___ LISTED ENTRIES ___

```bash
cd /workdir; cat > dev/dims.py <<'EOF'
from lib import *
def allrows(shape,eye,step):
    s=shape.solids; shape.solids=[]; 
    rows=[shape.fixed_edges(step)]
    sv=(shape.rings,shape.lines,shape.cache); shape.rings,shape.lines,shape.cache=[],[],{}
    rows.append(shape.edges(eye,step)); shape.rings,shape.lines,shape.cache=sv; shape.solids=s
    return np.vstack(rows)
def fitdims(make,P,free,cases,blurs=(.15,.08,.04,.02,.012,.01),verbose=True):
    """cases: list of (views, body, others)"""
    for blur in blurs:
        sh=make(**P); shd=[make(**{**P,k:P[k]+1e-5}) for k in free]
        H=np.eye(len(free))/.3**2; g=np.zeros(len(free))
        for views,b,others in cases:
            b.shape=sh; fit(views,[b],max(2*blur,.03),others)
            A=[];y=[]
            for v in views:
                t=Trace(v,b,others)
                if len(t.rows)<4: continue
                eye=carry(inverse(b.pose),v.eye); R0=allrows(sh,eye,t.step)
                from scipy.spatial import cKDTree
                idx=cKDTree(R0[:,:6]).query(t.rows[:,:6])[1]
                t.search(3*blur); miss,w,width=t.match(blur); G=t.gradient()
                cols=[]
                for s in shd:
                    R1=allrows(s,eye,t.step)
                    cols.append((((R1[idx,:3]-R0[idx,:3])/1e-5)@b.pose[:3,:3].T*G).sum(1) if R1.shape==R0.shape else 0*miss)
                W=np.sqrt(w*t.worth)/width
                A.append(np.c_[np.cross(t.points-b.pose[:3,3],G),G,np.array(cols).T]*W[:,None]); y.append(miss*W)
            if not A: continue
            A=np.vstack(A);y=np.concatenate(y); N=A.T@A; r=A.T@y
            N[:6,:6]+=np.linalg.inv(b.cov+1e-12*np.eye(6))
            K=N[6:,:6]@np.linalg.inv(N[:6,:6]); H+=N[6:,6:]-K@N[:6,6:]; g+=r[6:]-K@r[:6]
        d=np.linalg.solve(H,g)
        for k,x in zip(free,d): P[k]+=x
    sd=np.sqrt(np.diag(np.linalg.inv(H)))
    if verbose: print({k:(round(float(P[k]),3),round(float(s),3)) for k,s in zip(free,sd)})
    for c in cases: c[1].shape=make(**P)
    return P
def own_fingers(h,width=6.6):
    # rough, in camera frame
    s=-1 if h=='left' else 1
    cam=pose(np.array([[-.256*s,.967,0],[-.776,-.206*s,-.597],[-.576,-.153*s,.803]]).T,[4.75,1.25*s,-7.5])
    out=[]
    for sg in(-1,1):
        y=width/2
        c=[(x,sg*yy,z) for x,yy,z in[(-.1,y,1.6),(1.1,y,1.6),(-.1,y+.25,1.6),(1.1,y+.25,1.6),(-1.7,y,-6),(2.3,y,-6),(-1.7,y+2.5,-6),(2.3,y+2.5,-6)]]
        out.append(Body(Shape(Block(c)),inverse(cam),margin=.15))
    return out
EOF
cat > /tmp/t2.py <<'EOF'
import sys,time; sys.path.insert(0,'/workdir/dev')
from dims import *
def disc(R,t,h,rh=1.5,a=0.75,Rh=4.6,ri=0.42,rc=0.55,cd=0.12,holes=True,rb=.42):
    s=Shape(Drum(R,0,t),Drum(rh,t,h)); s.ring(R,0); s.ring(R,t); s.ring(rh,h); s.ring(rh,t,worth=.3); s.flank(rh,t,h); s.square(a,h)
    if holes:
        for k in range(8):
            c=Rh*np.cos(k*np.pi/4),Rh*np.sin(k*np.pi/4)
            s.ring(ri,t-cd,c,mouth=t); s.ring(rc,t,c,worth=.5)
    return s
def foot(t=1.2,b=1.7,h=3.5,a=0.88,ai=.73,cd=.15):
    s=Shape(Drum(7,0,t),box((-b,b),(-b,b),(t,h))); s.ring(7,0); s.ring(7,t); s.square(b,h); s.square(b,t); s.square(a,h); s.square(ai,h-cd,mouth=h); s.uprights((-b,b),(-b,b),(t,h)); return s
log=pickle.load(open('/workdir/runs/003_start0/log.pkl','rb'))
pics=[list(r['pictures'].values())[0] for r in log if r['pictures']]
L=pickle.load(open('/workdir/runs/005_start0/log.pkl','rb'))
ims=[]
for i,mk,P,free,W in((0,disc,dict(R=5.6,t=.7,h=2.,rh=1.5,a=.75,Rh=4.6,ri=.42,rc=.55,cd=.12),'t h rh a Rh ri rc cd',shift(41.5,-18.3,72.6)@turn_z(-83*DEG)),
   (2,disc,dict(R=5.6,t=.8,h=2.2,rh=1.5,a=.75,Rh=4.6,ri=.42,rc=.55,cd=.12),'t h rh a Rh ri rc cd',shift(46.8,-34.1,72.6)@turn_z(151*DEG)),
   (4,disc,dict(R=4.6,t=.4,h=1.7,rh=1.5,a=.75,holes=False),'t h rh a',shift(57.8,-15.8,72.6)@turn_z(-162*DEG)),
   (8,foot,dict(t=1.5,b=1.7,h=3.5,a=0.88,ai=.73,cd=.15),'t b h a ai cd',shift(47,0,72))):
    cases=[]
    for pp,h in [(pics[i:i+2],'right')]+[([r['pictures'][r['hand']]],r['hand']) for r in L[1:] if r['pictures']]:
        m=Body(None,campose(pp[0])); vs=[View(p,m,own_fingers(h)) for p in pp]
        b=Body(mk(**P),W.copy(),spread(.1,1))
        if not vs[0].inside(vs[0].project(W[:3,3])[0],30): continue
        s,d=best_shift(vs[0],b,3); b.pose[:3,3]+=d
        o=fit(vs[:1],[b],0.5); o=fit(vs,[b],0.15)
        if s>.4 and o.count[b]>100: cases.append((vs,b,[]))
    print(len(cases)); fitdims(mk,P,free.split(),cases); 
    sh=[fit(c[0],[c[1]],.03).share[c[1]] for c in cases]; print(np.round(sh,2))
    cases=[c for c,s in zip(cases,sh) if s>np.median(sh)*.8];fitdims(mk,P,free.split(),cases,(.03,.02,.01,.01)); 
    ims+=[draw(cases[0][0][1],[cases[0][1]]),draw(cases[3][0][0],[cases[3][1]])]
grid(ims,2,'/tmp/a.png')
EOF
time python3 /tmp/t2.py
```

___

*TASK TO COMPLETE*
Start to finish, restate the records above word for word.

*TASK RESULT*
```bash
cd /workdir; cat > dev/dims.py <<'EOF'
from lib import *
def allrows(shape,eye,step):
    s=shape.solids; shape.solids=[]; 
    rows=[shape.fixed_edges(step)]
    sv=(shape.rings,shape.lines,shape.cache); shape.rings,shape.lines,shape.cache=[],[],{}
    rows.append(shape.edges(eye,step)); shape.rings,shape.lines,shape.cache=sv; shape.solids=s
    return np.vstack(rows)
def fitdims(make,P,free,cases,blurs=(.15,.08,.04,.02,.012,.01),verbose=True):
    """cases: list of (views, body, others)"""
    for blur in blurs:
        sh=make(**P); shd=[make(**{**P,k:P[k]+1e-5}) for k in free]
        H=np.eye(len(free))/.3**2; g=np.zeros(len(free))
        for views,b,others in cases:
            b.shape=sh; fit(views,[b],max(2*blur,.03),others)
            A=[];y=[]
            for v in views:
                t=Trace(v,b,others)
                if len(t.rows)<4: continue
                eye=carry(inverse(b.pose),v.eye); R0=allrows(sh,eye,t.step)
                from scipy.spatial import cKDTree
                idx=cKDTree(R0[:,:6]).query(t.rows[:,:6])[1]
                t.search(3*blur); miss,w,width=t.match(blur); G=t.gradient()
                cols=[]
                for s in shd:
                    R1=allrows(s,eye,t.step)
                    cols.append((((R1[idx,:3]-R0[idx,:3])/1e-5)@b.pose[:3,:3].T*G).sum(1) if R1.shape==R0.shape else 0*miss)
                W=np.sqrt(w*t.worth)/width
                A.append(np.c_[np.cross(t.points-b.pose[:3,3],G),G,np.array(cols).T]*W[:,None]); y.append(miss*W)
            if not A: continue
            A=np.vstack(A);y=np.concatenate(y); N=A.T@A; r=A.T@y
            N[:6,:6]+=np.linalg.inv(b.cov+1e-12*np.eye(6))
            K=N[6:,:6]@np.linalg.inv(N[:6,:6]); H+=N[6:,6:]-K@N[:6,6:]; g+=r[6:]-K@r[:6]
        d=np.linalg.solve(H,g)
        for k,x in zip(free,d): P[k]+=x
    sd=np.sqrt(np.diag(np.linalg.inv(H)))
    if verbose: print({k:(round(float(P[k]),3),round(float(s),3)) for k,s in zip(free,sd)})
    for c in cases: c[1].shape=make(**P)
    return P
def own_fingers(h,width=6.6):
    # rough, in camera frame
    s=-1 if h=='left' else 1
    cam=pose(np.array([[-.256*s,.967,0],[-.776,-.206*s,-.597],[-.576,-.153*s,.803]]).T,[4.75,1.25*s,-7.5])
    out=[]
    for sg in(-1,1):
        y=width/2
        c=[(x,sg*yy,z) for x,yy,z in[(-.1,y,1.6),(1.1,y,1.6),(-.1,y+.25,1.6),(1.1,y+.25,1.6),(-1.7,y,-6),(2.3,y,-6),(-1.7,y+2.5,-6),(2.3,y+2.5,-6)]]
        out.append(Body(Shape(Block(c)),inverse(cam),margin=.15))
    return out
EOF
cat > /tmp/t2.py <<'EOF'
import sys,time; sys.path.insert(0,'/workdir/dev')
from dims import *
def disc(R,t,h,rh=1.5,a=0.75,Rh=4.6,ri=0.42,rc=0.55,cd=0.12,holes=True,rb=.42):
    s=Shape(Drum(R,0,t),Drum(rh,t,h)); s.ring(R,0); s.ring(R,t); s.ring(rh,h); s.ring(rh,t,worth=.3); s.flank(rh,t,h); s.square(a,h)
    if holes:
        for k in range(8):
            c=Rh*np.cos(k*np.pi/4),Rh*np.sin(k*np.pi/4)
            s.ring(ri,t-cd,c,mouth=t); s.ring(rc,t,c,worth=.5)
    return s
def foot(t=1.2,b=1.7,h=3.5,a=0.88,ai=.73,cd=.15):
    s=Shape(Drum(7,0,t),box((-b,b),(-b,b),(t,h))); s.ring(7,0); s.ring(7,t); s.square(b,h); s.square(b,t); s.square(a,h); s.square(ai,h-cd,mouth=h); s.uprights((-b,b),(-b,b),(t,h)); return s
log=pickle.load(open('/workdir/runs/003_start0/log.pkl','rb'))
pics=[list(r['pictures'].values())[0] for r in log if r['pictures']]
L=pickle.load(open('/workdir/runs/005_start0/log.pkl','rb'))
ims=[]
for i,mk,P,free,W in((0,disc,dict(R=5.6,t=.7,h=2.,rh=1.5,a=.75,Rh=4.6,ri=.42,rc=.55,cd=.12),'t h rh a Rh ri rc cd',shift(41.5,-18.3,72.6)@turn_z(-83*DEG)),
   (2,disc,dict(R=5.6,t=.8,h=2.2,rh=1.5,a=.75,Rh=4.6,ri=.42,rc=.55,cd=.12),'t h rh a Rh ri rc cd',shift(46.8,-34.1,72.6)@turn_z(151*DEG)),
   (4,disc,dict(R=4.6,t=.4,h=1.7,rh=1.5,a=.75,holes=False),'t h rh a',shift(57.8,-15.8,72.6)@turn_z(-162*DEG)),
   (8,foot,dict(t=1.5,b=1.7,h=3.5,a=0.88,ai=.73,cd=.15),'t b h a ai cd',shift(47,0,72))):
    cases=[]
    for pp,h in [(pics[i:i+2],'right')]+[([r['pictures'][r['hand']]],r['hand']) for r in L[1:] if r['pictures']]:
        m=Body(None,campose(pp[0])); vs=[View(p,m,own_fingers(h)) for p in pp]
        b=Body(mk(**P),W.copy(),spread(.1,1))
        if not vs[0].inside(vs[0].project(W[:3,3])[0],30): continue
        s,d=best_shift(vs[0],b,3); b.pose[:3,3]+=d
        o=fit(vs[:1],[b],0.5); o=fit(vs,[b],0.15)
        if s>.4 and o.count[b]>100: cases.append((vs,b,[]))
    print(len(cases)); fitdims(mk,P,free.split(),cases); 
    sh=[fit(c[0],[c[1]],.03).share[c[1]] for c in cases]; print(np.round(sh,2))
    cases=[c for c,s in zip(cases,sh) if s>np.median(sh)*.8];fitdims(mk,P,free.split(),cases,(.03,.02,.01,.01)); 
    ims+=[draw(cases[0][0][1],[cases[0][1]]),draw(cases[3][0][0],[cases[3][1]])]
grid(ims,2,'/tmp/a.png')
EOF
time python3 /tmp/t2.py
```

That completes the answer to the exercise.